Edwards Lifesciences to Introduce Less-Invasive Heart Valve in the United States

Edwards Lifesciences Corp. will market the Sapien, the first less-invasive heart valve for patients too sick for chest-opening surgery in the United States. The device instead is implanted by a catheter threaded through the leg or ribs.

An advisory panel to the U.S. Food and Drug Administration (FDA) determined the Sapien’s benefits to patients with a narrow aortic valve outweighed the device’s risks, namely stroke and hemorrhage. The ruling came in a 9-0 vote, with one abstention The panel earlier voted 7-3 that the Irvine, Calif.-based company’s valve is safe and 9-1 that it is effective.

If approved, the Sapien would be the first so-called transcatheter valve sold in a U.S. market, which is estimated to reach $1.3 billion by 2014, according to reports. The valve has been available in Europe since 2007.

“We feel this reduction in mortality in inoperable patients outweighed the significant risks with the device, most notably stroke and vascular injury,” Julie Swain, staff fellow with the FDA’s circulatory support and prosthetics branch in the division of cardiovascular devices, told the panel.

According to Edwards, about 300,000 people in the United States suffer from severe aortic stenosis, a narrowing of the aortic valve. Two-thirds undergo standard chest-cracking surgery to replace the valve, but the risk of surgery may be too high for the remaining third.

“We are pleased with the panel’s recommendation,” Michael A. Mussallem, Edwards’ chairman and CEO, said in a statement. “This represents another important step on the path to what we hope will lead to FDA approval.”

A July 18 FDA staff report revealed that 69 percent of patients who received the Sapien valve lived after one year compared with 50 percent in a clinical trial group receiving standard therapy. The agency called the results “an impressive reduction of mortality” while raising concerns that not much data exists beyond two years.

Panel concerns included the high percentage of death rates in a small group of patients enrolled in a continuing access program after the study was complete. Thirteen patients, or 32 percent, who received the valve died after one year in the continuing access program compared with 10 patients, or 20 percent, who received other therapy.

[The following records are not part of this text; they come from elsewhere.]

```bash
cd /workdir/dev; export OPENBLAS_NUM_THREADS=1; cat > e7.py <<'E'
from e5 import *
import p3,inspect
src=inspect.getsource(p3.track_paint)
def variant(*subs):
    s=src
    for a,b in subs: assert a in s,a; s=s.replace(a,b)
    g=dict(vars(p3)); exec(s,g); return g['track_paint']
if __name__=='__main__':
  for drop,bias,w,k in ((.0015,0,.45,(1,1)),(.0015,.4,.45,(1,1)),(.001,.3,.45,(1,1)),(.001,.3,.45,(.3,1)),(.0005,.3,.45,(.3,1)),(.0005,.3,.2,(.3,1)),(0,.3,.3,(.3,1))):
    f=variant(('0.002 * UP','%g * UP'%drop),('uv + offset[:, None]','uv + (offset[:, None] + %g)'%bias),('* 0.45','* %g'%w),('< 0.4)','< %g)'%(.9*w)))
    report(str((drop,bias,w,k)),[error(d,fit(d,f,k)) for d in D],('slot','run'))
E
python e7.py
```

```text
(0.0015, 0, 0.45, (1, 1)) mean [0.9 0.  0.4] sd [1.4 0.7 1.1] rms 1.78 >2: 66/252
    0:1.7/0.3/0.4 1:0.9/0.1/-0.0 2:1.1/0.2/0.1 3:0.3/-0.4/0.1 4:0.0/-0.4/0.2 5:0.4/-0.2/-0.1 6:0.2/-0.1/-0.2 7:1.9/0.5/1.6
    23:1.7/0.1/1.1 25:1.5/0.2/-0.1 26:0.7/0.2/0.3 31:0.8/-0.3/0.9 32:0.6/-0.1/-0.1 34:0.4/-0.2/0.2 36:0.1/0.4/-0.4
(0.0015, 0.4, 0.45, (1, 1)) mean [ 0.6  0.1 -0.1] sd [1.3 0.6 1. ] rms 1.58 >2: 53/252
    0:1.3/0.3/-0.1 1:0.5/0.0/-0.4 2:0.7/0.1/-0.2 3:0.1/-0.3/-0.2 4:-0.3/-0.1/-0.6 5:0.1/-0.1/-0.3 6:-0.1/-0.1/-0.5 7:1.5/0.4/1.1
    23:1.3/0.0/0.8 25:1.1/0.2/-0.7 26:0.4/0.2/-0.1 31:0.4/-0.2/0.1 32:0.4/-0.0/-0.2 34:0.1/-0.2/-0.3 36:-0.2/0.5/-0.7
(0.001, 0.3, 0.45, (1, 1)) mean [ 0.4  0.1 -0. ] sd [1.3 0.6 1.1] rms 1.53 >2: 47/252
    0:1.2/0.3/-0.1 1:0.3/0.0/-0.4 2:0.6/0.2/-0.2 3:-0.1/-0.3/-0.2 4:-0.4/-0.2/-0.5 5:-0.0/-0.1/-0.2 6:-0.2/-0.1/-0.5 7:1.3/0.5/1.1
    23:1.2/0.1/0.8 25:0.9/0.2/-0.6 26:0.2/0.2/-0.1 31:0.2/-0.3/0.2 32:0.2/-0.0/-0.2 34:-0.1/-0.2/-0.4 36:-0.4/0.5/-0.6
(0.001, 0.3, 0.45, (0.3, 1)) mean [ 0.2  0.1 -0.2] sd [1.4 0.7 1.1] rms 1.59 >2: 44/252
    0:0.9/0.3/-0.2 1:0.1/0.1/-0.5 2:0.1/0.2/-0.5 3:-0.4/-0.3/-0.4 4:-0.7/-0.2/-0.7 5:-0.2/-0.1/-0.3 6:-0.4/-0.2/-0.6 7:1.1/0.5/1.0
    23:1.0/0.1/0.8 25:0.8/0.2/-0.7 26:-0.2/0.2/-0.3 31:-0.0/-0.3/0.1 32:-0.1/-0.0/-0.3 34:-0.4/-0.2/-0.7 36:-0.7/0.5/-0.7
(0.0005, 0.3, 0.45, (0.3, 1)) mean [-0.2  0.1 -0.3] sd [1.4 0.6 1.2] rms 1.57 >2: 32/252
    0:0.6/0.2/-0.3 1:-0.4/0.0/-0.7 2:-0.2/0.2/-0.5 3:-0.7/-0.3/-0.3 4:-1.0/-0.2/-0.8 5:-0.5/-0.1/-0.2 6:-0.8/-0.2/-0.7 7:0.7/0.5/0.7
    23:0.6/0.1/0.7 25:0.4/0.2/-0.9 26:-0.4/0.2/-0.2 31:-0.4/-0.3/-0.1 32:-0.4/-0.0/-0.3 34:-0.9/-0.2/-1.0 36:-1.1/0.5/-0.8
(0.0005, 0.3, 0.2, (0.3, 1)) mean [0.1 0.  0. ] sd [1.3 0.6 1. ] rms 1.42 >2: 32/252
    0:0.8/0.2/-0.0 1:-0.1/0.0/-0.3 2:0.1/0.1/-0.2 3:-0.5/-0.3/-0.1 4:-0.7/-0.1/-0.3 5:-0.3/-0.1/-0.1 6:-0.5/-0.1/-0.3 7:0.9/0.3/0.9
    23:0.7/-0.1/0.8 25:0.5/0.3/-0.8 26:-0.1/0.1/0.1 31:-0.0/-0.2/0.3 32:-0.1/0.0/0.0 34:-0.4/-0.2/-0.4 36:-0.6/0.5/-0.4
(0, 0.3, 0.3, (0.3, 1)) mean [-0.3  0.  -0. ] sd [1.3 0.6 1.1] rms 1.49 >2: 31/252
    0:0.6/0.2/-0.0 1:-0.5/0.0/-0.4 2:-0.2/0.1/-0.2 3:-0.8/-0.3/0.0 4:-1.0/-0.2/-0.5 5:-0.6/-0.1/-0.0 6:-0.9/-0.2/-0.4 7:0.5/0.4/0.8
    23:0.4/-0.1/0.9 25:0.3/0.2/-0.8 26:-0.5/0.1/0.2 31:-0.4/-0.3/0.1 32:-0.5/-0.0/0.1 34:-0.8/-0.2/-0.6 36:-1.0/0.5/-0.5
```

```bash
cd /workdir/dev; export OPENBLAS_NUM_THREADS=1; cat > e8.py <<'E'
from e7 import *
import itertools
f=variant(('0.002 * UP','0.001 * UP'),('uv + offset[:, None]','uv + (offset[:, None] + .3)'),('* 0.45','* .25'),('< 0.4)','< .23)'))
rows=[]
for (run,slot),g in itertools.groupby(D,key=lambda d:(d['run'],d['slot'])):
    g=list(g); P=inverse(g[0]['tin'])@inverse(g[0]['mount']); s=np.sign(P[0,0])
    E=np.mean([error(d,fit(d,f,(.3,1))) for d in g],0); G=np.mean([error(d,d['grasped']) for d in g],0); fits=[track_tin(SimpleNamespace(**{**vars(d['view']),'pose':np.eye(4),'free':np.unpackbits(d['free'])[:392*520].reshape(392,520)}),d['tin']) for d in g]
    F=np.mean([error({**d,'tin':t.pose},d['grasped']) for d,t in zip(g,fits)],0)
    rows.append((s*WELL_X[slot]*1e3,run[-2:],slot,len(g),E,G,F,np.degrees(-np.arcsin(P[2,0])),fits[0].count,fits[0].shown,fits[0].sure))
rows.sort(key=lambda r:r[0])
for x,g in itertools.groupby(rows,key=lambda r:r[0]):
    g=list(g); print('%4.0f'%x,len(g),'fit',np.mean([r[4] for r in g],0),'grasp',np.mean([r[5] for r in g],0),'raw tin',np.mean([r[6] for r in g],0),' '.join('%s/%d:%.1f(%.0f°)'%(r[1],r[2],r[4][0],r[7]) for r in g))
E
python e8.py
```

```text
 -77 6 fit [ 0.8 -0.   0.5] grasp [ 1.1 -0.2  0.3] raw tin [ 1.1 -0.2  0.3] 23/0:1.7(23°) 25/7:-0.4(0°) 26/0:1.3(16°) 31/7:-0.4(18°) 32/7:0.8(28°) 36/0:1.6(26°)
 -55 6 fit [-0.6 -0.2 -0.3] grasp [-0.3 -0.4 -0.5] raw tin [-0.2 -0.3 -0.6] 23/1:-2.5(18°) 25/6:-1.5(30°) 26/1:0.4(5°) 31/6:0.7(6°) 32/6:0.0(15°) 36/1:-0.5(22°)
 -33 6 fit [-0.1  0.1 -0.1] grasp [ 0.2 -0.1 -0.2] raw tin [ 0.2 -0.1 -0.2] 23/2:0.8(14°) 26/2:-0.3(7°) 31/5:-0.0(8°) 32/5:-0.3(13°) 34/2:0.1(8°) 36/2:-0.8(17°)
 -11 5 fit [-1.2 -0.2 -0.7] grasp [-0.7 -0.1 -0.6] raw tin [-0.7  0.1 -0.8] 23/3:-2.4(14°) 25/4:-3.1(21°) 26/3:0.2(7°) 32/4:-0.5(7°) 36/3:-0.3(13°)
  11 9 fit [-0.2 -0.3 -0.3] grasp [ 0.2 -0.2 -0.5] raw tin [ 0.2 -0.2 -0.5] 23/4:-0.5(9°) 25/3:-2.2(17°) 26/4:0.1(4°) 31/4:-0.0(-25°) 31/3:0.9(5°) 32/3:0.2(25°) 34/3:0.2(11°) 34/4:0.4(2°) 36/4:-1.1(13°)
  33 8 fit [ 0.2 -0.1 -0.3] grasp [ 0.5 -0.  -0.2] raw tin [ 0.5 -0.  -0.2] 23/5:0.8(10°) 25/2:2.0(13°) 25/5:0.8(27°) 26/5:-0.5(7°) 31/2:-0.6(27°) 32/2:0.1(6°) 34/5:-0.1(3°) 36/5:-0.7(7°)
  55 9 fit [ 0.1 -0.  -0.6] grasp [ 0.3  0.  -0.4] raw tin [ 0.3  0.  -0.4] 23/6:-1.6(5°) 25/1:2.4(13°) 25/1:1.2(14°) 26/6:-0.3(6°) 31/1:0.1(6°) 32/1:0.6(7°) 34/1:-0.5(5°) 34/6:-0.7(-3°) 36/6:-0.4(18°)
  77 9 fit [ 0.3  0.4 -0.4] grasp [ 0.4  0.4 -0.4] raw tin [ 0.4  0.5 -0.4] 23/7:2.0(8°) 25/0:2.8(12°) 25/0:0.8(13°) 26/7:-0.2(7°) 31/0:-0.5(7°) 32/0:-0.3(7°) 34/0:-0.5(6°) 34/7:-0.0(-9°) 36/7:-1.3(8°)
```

In the clinical trial, 20 patients, or about 11 percent, who received the Sapien valve experienced a stroke after one year, compared with eight patients, or 4.5 percent, who were treated with an alternate therapy, such as balloon aortic valvuloplasty. According to the FDA, Edwards underreported stroke in its analysis of the study by counting only “major strokes” though stroke severity wasn’t measured during the trial. One hundred patients, or 60 percent, who received the valve experienced complications such as blood clots after one year, compared with 25 patients, or 14 percent, who were treated with other therapy.

The FDA staff recommended a post-approval study to provide long-term follow up data. Edwards plans to analyze the durability of the valve and patient quality of life for five years in additional post-approval research, according to a company presentation to the panel.